Miles de estrellas en el cielo, un coro de coquíes deleitaba a su audiencia, la brisa olía a sal y… se abrió la puerta, alguien prendió el aire acondicionado, abrí los ojos y ya no estaba en paz. Lo que se escuchaba era el chillido de la máquina del aire, me atraía la luz azul de la pantalla de mi celular y apestaba a ropa sucia. Justo como quería estar y donde debía ser: en la soledad de mi persona.
Eran las diez y veinticinco de una noche de verano del dos mil dieciocho cuando me percaté de que no tenía amistades. No tenía a quién contarle de la vida, de mis papelones, de mis alegrías ni de mis amarguras. Rara la vez publicaba en las redes sociales y si lo hacía, todo estaba bien; a menos que recurriera a un sarcasmo agudo que se supone que la gente entendiera porque esa era la moda entre los millenials.
No confiaba mis secretos a mi familia debido a traumas de la niñez: mi abuela materna diseñó mi boda luego de que mi madre le dijera que un niño de la escuela estaba enamorado de mí. Palabra que nunca usé: “enamorado”, algo que ya no quiero en la vida: “boda”. Gracias, “mujeres de mi vida”.
Vivo una vida muy reservada, tanto que hasta yo misma me creo las mentiras que elaboro porque no tengo quién me desmienta. Es triste. Hay veces que no recuerdo una memoria precisamente por haberla distorsionado tanto. No me arrepiento por completo, pero sí me gustaría que fuera como en Snapchat o Instagram, que puedo guardar la versión editada de la foto como nueva, no sobre la ya existente. Aunque eso igual sigue siendo una opción… asumo que mi cerebro debería funcionar algo similar.

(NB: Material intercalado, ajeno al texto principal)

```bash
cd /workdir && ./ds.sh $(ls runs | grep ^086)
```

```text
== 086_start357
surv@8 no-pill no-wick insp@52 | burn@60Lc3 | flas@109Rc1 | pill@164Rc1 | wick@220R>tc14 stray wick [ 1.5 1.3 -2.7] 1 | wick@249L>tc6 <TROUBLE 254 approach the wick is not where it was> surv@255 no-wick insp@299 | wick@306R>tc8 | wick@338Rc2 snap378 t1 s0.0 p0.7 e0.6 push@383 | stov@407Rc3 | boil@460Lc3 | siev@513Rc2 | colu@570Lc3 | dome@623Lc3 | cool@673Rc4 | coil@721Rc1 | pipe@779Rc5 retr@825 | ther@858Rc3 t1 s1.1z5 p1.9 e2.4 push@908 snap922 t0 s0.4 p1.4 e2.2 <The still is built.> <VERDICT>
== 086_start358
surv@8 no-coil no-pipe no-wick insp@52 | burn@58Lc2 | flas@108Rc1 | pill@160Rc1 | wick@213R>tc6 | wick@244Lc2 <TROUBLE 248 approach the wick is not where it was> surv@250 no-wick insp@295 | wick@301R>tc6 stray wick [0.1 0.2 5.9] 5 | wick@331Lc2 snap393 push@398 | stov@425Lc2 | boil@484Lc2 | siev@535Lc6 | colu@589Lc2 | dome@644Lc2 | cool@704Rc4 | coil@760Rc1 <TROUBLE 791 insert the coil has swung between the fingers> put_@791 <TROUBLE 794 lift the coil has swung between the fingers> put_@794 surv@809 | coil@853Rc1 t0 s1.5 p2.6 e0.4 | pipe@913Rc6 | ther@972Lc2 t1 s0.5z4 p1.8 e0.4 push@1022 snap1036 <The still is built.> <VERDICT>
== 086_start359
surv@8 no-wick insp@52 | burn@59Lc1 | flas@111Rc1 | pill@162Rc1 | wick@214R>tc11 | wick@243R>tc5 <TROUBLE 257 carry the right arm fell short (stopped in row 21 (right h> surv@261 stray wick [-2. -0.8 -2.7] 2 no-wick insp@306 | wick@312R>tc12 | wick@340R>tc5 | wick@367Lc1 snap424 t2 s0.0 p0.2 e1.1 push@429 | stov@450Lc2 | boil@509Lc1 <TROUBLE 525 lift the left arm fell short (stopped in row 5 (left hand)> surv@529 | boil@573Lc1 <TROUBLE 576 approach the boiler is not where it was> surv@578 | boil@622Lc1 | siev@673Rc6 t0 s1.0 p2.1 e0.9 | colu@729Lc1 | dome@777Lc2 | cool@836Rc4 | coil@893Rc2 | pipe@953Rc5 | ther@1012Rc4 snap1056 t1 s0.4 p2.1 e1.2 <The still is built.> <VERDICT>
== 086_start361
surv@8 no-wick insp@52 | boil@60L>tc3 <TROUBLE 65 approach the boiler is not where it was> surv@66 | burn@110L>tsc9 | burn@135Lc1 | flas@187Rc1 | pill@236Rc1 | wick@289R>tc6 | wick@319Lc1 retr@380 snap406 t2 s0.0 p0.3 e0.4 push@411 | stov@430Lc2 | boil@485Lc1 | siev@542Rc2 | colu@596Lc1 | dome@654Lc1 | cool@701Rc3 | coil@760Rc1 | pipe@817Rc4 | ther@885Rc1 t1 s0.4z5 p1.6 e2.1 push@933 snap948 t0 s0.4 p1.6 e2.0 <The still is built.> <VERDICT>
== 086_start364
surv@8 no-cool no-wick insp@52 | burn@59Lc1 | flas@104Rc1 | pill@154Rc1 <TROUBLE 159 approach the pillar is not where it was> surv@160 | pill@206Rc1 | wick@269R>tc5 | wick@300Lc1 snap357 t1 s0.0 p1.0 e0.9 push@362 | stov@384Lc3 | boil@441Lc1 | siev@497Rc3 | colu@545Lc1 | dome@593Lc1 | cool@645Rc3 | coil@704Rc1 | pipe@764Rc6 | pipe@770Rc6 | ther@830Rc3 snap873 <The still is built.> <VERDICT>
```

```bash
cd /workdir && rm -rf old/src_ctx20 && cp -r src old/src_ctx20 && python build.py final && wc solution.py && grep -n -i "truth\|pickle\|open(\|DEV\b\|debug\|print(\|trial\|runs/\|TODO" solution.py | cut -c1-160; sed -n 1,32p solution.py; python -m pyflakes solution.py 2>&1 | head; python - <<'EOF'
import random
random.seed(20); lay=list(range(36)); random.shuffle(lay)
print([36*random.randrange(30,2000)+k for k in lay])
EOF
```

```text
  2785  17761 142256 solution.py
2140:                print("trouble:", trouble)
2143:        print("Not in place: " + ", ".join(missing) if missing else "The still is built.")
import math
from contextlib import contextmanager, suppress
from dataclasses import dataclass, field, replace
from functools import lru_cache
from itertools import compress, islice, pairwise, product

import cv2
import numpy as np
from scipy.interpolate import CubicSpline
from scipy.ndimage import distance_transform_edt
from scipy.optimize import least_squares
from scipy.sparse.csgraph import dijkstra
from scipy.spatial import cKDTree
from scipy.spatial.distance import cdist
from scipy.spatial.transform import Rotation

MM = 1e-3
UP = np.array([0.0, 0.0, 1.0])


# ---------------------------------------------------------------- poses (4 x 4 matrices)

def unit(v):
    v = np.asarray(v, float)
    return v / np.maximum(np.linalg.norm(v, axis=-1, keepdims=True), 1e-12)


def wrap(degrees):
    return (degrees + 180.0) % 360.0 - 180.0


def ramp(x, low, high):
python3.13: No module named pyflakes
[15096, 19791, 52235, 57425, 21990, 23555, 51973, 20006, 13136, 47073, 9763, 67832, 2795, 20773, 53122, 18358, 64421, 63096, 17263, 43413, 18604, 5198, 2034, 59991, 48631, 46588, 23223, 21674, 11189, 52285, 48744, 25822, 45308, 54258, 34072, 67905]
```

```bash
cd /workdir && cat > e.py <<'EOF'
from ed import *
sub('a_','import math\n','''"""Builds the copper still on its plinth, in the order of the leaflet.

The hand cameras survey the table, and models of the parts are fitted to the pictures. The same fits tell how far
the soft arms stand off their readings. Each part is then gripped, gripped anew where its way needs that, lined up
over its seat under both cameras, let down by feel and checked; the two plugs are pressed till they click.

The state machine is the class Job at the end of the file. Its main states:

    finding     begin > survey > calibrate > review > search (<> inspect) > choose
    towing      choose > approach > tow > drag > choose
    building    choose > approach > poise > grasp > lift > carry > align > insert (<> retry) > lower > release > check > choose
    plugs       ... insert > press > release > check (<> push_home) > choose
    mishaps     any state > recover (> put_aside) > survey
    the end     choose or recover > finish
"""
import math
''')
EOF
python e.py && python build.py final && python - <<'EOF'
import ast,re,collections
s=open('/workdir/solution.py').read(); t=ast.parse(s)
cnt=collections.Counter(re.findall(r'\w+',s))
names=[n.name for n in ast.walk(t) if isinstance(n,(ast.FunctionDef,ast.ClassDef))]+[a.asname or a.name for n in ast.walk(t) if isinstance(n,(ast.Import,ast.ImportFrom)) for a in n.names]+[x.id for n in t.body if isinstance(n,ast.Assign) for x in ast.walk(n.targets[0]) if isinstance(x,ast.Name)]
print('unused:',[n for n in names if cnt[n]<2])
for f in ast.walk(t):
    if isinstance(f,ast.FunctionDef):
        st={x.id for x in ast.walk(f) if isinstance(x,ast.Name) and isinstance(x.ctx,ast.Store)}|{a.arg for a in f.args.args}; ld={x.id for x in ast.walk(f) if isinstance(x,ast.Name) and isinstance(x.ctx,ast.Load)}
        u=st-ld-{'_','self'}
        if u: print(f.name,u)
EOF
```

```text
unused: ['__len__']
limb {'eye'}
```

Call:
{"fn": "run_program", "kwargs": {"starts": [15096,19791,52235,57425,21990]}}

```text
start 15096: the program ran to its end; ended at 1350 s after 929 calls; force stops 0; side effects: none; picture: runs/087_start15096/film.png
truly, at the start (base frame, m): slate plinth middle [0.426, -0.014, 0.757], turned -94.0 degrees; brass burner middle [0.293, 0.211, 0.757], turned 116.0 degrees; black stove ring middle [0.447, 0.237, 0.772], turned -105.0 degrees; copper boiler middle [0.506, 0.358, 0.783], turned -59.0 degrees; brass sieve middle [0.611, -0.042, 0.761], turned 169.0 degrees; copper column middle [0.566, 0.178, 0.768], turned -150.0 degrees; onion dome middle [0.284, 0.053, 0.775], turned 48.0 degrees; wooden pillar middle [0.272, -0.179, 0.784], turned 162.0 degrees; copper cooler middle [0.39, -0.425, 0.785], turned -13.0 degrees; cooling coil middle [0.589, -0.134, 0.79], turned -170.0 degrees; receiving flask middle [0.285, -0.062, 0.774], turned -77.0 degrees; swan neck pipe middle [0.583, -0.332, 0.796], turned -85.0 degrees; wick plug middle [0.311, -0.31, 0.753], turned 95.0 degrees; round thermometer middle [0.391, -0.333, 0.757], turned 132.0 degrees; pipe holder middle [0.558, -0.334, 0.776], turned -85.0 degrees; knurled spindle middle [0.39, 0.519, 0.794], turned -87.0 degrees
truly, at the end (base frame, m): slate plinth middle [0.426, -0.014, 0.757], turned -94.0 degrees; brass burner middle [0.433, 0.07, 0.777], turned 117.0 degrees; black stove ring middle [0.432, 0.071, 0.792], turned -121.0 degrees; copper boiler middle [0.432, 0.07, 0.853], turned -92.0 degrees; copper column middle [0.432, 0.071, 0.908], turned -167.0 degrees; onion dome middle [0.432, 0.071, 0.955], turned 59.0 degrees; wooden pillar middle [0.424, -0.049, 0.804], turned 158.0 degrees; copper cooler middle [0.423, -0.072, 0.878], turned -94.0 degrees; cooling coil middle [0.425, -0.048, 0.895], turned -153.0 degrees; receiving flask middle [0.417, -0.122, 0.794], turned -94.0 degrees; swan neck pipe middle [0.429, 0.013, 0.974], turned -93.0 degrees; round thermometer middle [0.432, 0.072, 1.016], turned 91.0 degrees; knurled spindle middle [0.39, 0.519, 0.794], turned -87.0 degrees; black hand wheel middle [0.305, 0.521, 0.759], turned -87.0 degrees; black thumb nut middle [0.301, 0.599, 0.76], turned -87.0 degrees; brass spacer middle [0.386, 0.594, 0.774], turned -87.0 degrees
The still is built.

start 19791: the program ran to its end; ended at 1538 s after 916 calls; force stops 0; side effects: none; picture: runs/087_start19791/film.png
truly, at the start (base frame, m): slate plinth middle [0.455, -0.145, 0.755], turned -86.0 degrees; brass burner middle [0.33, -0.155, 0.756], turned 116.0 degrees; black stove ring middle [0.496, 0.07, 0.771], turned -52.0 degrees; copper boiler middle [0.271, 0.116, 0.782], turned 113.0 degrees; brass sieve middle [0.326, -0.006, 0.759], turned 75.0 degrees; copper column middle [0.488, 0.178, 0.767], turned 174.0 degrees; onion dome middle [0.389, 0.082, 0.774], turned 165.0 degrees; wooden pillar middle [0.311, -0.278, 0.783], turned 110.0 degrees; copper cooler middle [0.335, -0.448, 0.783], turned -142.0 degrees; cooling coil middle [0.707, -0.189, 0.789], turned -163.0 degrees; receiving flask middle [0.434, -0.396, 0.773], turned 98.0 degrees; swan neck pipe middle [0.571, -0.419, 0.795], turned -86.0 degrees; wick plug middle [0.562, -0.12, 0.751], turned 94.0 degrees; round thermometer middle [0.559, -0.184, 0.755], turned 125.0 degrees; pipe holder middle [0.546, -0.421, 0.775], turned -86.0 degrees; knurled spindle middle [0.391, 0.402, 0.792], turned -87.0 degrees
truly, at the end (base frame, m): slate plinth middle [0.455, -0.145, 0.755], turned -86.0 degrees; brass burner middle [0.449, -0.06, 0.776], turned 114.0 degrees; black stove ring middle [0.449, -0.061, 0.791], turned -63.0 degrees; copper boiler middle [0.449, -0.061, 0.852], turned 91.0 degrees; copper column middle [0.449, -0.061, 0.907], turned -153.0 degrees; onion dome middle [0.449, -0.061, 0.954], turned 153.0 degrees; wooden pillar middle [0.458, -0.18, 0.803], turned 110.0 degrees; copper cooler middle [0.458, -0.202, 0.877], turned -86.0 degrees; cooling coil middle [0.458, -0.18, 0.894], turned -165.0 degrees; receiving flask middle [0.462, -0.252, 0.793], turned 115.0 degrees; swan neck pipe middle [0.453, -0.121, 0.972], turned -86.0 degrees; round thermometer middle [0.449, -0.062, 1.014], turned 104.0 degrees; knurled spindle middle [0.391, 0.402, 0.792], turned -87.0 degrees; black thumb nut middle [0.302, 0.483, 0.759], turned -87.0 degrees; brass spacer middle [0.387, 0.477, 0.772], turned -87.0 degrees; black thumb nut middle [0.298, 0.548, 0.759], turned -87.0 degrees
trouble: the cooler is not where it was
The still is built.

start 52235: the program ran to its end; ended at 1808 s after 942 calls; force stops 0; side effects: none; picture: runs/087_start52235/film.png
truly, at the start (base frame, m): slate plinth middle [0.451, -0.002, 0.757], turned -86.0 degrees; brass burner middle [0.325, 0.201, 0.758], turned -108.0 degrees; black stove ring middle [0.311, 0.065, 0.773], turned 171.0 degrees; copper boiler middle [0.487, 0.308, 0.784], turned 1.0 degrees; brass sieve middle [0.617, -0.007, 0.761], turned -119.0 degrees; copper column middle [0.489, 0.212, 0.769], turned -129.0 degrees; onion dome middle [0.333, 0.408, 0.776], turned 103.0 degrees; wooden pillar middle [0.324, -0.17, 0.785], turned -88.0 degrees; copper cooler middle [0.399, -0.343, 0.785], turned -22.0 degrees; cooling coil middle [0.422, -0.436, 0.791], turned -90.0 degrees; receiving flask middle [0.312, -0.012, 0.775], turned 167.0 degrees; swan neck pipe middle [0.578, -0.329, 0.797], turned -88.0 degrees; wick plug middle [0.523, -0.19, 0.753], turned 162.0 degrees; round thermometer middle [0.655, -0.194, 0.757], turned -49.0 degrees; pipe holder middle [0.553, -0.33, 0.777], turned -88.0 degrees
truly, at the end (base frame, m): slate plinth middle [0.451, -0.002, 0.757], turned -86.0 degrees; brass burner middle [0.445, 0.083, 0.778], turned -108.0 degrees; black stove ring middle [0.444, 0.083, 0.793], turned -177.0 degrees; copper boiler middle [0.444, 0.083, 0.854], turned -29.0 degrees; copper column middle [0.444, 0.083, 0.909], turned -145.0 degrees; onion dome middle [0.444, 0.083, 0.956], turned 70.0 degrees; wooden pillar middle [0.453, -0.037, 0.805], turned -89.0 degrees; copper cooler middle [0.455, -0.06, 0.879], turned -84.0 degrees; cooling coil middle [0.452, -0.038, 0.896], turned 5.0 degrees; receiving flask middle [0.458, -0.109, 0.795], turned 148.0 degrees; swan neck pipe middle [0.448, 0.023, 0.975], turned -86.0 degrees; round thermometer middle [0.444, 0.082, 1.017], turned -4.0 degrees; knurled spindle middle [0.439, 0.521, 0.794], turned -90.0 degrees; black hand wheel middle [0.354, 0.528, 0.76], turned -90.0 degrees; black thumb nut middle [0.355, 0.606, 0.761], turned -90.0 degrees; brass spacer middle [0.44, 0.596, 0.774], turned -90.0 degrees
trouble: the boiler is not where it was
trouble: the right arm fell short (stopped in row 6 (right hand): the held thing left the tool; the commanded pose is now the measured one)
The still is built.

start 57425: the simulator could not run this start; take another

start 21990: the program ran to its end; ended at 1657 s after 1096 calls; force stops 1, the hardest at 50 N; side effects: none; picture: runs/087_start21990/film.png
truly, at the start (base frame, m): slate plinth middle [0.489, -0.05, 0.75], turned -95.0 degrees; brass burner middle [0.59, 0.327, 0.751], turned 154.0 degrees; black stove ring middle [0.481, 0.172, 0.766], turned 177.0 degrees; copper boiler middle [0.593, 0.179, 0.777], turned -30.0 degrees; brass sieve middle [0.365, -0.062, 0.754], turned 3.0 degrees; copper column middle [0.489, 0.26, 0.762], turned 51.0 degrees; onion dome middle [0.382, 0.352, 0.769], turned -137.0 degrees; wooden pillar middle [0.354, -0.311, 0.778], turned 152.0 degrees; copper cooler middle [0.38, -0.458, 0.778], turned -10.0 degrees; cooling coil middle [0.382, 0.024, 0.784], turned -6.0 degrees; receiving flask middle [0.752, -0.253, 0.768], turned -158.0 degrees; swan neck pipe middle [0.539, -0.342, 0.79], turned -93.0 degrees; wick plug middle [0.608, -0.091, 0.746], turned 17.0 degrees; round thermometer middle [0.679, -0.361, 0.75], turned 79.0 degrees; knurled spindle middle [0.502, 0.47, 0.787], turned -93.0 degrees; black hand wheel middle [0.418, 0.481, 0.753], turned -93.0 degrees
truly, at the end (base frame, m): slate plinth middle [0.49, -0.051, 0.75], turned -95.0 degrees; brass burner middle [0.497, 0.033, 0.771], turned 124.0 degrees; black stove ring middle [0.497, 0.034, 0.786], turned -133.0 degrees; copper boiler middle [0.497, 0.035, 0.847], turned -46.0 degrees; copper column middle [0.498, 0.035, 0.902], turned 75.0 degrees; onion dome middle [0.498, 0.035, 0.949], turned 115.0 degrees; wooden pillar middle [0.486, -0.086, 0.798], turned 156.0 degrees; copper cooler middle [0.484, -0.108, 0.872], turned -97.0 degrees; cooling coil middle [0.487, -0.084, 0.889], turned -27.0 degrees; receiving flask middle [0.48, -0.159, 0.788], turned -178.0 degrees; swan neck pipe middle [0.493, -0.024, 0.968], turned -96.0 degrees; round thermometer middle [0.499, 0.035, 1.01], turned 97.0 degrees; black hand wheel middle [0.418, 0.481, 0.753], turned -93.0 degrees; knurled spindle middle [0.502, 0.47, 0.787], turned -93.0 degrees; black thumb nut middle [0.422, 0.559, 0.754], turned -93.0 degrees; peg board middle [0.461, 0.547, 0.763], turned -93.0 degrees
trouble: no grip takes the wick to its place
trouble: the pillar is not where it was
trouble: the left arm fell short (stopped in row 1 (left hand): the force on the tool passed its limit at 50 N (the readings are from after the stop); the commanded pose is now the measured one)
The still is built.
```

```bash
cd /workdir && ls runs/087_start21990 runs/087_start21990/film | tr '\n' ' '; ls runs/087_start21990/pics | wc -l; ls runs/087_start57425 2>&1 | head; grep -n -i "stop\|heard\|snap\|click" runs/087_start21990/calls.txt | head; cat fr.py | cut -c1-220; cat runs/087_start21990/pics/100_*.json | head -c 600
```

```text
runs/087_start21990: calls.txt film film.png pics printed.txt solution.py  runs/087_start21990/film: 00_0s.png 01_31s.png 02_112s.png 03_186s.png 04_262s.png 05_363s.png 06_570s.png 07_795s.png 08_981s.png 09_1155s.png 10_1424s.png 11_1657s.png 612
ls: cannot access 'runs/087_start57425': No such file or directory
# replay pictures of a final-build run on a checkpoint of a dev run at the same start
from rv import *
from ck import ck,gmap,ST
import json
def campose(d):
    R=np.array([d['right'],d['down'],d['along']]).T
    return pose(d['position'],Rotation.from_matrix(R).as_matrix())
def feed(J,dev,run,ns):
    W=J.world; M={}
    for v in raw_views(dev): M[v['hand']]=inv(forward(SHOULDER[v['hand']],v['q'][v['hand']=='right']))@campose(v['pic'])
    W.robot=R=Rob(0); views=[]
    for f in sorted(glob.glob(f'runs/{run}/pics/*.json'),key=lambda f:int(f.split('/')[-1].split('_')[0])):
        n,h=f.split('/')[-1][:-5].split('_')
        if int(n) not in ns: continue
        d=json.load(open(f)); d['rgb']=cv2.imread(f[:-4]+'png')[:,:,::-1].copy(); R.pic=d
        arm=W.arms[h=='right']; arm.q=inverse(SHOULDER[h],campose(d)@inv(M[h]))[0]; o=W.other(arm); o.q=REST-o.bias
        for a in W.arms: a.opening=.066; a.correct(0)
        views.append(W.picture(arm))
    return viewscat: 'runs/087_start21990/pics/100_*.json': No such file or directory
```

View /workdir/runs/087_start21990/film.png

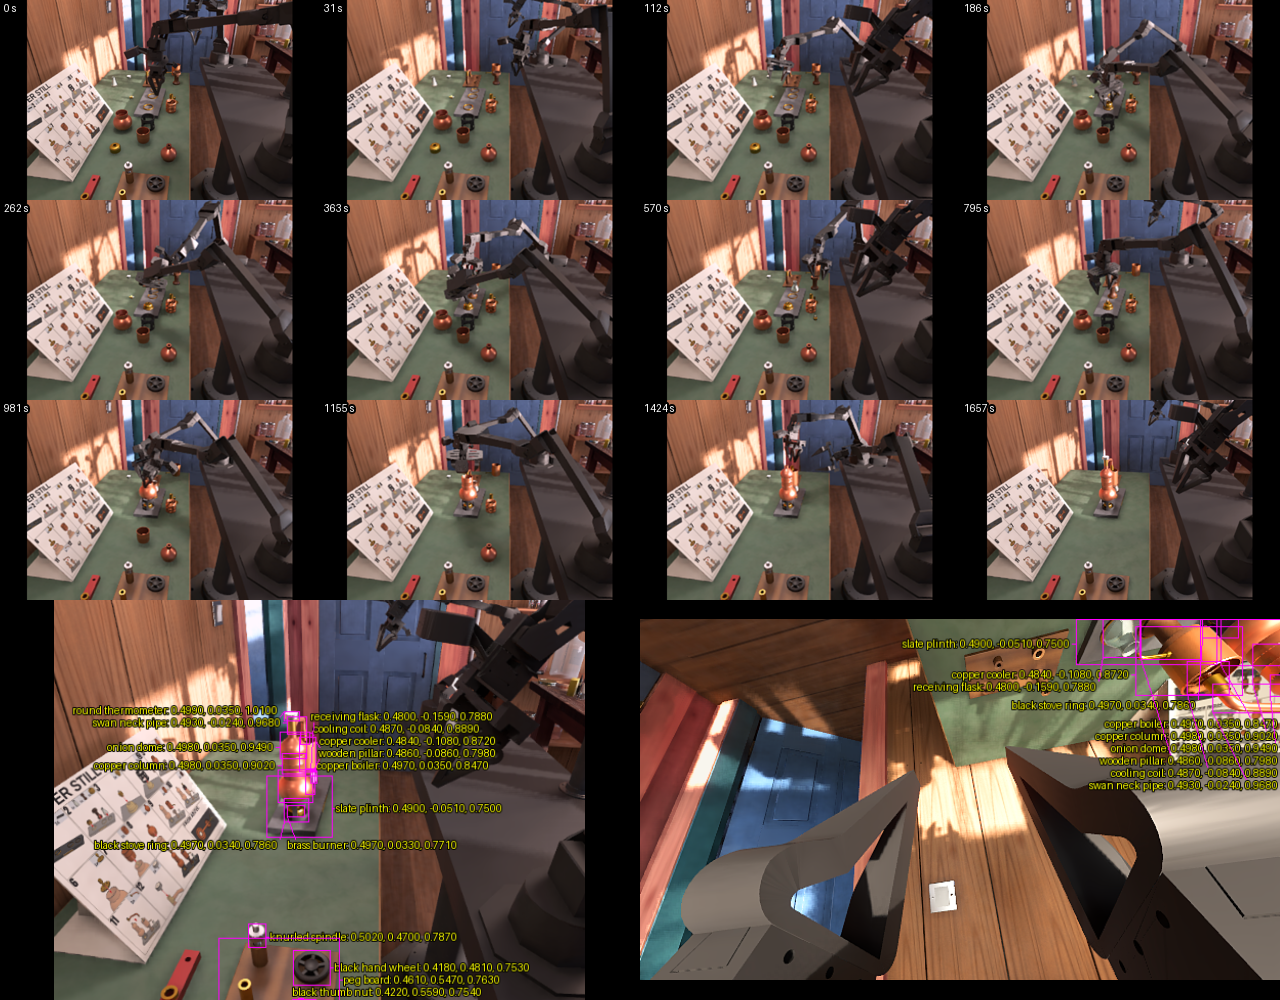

Una peseta del tiempo después encontré música en la lluvia de la que se lucra Ricardo Arjona: “el agua del grifo de los ojos”. Mis pensamientos no me dejaban en paz y el complejo de persecución se había activado. Si alguna vez interactué contigo en el transcurso de la vida antes de hoy, probablemente estaba pensando en ti.
Al igual que existe el quinto sueño, existe el “quinto pensamiento”, que es donde estoy la mayoría del tiempo. Ese “piropo” de: “Debes estar cansadx de estar corriendo todo el día por mis pensamientos”, lo podemos relacionar con las peleas y debates constantes que tengo con ustedes en mi cabeza. Por eso tomo mucha agua, aunque no hable ni me mueva mucho, allá arriba tengo toda una rutina verbal y física que no compara con la habilidad de Barack Obama ni la de Sammy Kitwara, respectivamente.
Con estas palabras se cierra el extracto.